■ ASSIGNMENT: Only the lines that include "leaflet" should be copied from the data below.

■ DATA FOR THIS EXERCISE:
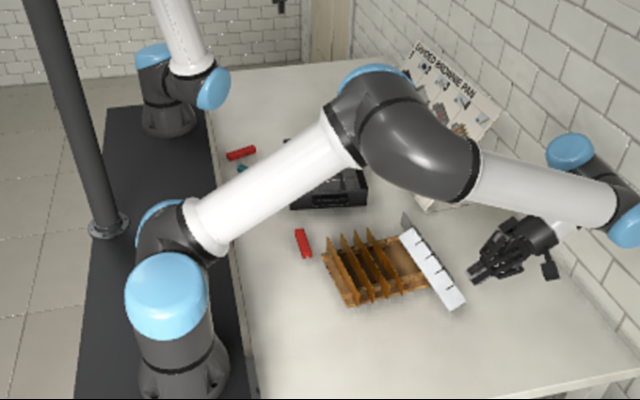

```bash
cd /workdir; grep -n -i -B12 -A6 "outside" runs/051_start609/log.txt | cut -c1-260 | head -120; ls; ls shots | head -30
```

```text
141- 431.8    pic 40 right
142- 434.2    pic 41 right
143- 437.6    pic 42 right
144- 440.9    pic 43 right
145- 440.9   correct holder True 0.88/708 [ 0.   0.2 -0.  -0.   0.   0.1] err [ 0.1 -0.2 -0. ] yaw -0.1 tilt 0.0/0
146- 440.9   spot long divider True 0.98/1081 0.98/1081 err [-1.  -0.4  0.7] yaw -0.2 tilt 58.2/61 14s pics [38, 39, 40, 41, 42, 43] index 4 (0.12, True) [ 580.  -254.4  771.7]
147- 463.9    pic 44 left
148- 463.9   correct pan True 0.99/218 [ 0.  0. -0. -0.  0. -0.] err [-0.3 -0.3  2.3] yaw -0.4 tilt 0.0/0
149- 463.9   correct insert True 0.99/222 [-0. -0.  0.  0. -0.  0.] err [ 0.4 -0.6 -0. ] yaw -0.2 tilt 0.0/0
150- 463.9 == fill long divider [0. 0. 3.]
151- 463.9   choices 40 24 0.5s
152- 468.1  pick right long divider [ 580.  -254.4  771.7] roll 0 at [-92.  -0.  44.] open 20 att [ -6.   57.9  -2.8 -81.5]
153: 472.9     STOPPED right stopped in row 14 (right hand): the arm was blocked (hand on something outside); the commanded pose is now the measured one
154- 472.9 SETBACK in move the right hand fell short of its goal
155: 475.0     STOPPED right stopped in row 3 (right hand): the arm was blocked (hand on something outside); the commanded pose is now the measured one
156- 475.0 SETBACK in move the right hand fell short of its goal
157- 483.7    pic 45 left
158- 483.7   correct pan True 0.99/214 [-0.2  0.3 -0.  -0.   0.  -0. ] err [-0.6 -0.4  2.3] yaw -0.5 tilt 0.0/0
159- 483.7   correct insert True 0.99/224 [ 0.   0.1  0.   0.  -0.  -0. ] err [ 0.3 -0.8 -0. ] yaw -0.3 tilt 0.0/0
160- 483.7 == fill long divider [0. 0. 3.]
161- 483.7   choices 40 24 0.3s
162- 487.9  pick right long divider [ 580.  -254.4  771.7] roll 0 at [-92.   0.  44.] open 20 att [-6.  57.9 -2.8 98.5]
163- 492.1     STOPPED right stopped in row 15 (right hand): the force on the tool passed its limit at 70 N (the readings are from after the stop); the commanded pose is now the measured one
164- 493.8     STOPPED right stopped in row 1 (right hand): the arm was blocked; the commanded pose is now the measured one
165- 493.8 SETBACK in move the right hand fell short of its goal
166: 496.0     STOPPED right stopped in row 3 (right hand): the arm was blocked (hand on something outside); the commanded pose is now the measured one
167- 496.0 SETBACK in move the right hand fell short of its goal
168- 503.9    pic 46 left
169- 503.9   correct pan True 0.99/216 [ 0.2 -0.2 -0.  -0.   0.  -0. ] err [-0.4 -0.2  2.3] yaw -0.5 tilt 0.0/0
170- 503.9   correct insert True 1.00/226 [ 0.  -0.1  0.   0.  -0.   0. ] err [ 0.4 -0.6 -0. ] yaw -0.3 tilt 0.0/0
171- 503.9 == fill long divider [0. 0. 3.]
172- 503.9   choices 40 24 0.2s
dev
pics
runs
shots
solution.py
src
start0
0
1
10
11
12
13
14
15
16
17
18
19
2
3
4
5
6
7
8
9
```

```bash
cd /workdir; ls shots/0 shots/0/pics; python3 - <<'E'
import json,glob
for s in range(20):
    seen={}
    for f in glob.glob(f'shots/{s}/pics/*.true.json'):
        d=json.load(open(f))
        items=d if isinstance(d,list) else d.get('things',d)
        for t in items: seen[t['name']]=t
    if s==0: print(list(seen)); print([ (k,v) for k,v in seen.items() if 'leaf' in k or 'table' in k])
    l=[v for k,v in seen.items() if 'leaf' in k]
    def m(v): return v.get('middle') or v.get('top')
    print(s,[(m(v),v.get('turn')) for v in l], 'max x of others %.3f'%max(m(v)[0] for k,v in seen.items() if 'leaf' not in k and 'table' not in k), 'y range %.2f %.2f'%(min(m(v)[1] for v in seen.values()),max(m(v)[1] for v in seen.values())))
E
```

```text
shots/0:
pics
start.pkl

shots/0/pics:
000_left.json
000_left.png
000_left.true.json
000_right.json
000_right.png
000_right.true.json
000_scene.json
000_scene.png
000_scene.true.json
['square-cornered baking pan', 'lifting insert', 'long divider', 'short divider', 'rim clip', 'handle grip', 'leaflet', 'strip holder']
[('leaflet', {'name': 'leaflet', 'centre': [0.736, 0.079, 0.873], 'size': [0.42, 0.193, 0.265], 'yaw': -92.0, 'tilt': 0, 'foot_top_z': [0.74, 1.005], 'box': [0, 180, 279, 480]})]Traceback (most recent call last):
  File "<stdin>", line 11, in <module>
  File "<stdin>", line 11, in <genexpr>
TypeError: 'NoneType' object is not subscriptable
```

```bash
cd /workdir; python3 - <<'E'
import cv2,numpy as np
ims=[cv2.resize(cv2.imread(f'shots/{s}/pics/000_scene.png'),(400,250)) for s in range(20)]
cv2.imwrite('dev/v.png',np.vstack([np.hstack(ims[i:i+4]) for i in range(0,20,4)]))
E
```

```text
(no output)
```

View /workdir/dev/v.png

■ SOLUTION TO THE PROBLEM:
['square-cornered baking pan', 'lifting insert', 'long divider', 'short divider', 'rim clip', 'handle grip', 'leaflet', 'strip holder']
[('leaflet', {'name': 'leaflet', 'centre': [0.736, 0.079, 0.873], 'size': [0.42, 0.193, 0.265], 'yaw': -92.0, 'tilt': 0, 'foot_top_z': [0.74, 1.005], 'box': [0, 180, 279, 480]})]Traceback (most recent call last):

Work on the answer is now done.